«Я считал своим долгом смотреть за тем, чтобы режим проводился. Мои объяснения с Н. Кон. подтвердили, что ничего, кроме пустых недоразумений, не было тут да и не могло быть». Впрочем, резюмировал генсек, если для сохранения отношений необходимо взять назад какие-то якобы обидные выражения, «я их могу взять назад, отказываясь, однако, понять, в чем тут дело, где моя «вина» и чего, собственно, от меня хотят».
На очередном форуме партии (на котором так и осталось неосуществленным намерение Ленина, как уверяла Крупская, разгромить Сталина политически), кавказец выступал с организационным отчетом и тезисами «Национальные моменты в партийном и государственном строительстве», одобренными ЦК. Они вызвали изрядные многодневные споры на секции съезда по национальному вопросу.
Тем не менее, позиция Сталина, спокойно и взвешенно приводившего свои аргументы возобладала. В частности, он несколько утрированно и категорично объявил об определенном столкновении наций и народностей. Однако «из-за того, что одна культура выше другой, нельзя принижать значение местной культуры, наоборот, ее надо развивать и поднимать». Относительно меньших народов Сталин веско заявил: «научно национальными меньшинствами признаются такие группы, которые не имеют своей территории», которые вкраплены в другие территории. «Если вы думаете сюда причислить узбеков, ошибаетесь, у них есть своя территория. Если вы думаете причислить сюда киргизов (генсек имел в виду преимущественно казахов), ошибаетесь, у них есть своя территория. Надо иначе формулировать…»
Наступило лето, и большинство высокопоставленных цэкистов уехало на юг отдыхать и лечиться, оставив Сталина буквально разгребать авгиевы конюшни текущих дел. Одновременно, предъявляя ему претензии за проявление как будто бы своеволия при решении самых пустяковых вопросов. На что потерявший терпение, в конце концов, Сталин несколько меланхолично приписал в одном из писем Бухарину и Зиновьеву. «P.S. Счастливые вы, однако, люди: имеете возможность измышлять на досуге всякие небылицы, обсуждать их и пр., а я тут тяну здесь лямку, как цепная собака, изнывая, причем я же оказываюсь «виноватым». Этак можно извести хоть кого.
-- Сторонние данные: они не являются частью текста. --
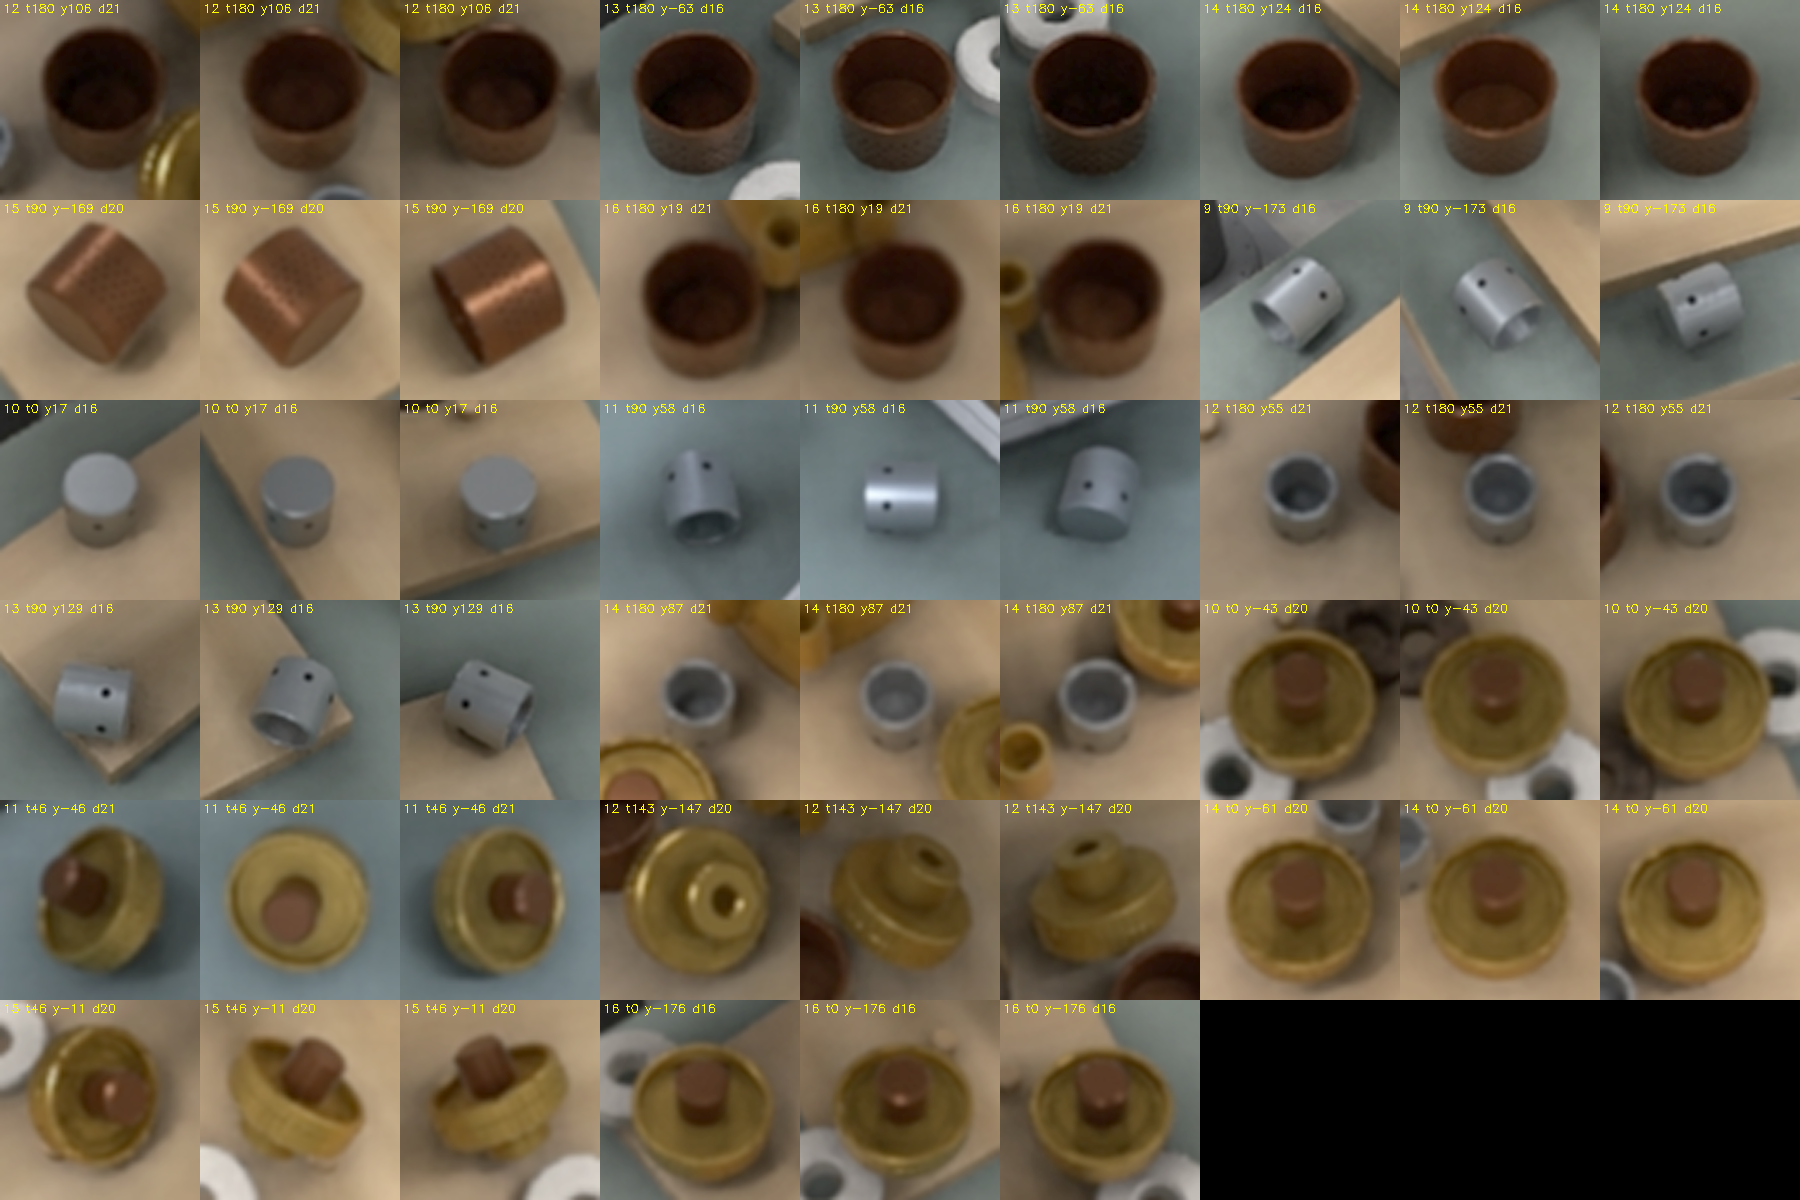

С жиру беситесь вы, друзья мои».
Полная недееспособность Ленина увеличила раздоры среди руководителей государства. Троцкий и другие вновь и вновь возвращаются к совершенно иллюзорным перспективам экспорта революции.
Кризисная ситуация в Германии летом 1923 года превратно истолковывалась как исключительно предреволюционная. Разрабатывался даже план мобилизации частей Красной Армии, если будет необходимость, для оказания военной помощи как будто восстававшему германскому пролетариату. Более чем подавляющее большинство из числа высшего руководства вместо решения насущнейших проблем страны озабочено, в первую очередь, личными амбициями и выступлением с малоконструктивными инициативами.
По приезду из Кисловодска Троцкий незамедлительно выступил с шумными демаршами. Скандал разразился на первом же пленуме ЦК партии. Протестуя против расширения состава РВСР за счет членов ЦК (в том числе Сталина), Троцкий демонстративно покинул зал заседания. За ним следом была послана целая делегация, однако смутьян проигнорировал уговорщиков и не вернулся на пленум. После чего настрочил членам ЦК и ЦКК длинную петицию с претензиями спекулятивного содержания.
Подчиненные следуют примеру своих вождей, невзирая на строгие запреты о недопустимости применения методов фракционной борьбы. 46 далеко не рядовых партийцев направляют в Политбюро ЦК письмо, ставшее программой оппозиции. Подпись Троцкого отсутствует, но вдохновителем так называемой платформы 46-ти был именно последний. Поднялся изрядный переполох, вынудивший большинство членов Политбюро прибегнуть к контрмерам.
Троцкий официально был признан «центром, вокруг которого собираются все противники основных кадров партии». Тут уж пошла «писать и гулять губерния» в полную мощь.
А Президиум ЦКК счел необходимым созвать в кратчайший срок объединенный пленум, «на котором должны быть поставлены возбужденные Троцким вопросы». На пленуме виднейшие члены партии и представители 10-ти крупнейших парторганизаций практически единодушно осудили Троцкого и его сторонников. Но последние отнюдь не успокоились. И вновь среди партийных функционеров разгорелась жаркая дискуссия, в которой Сталин не остался в стороне.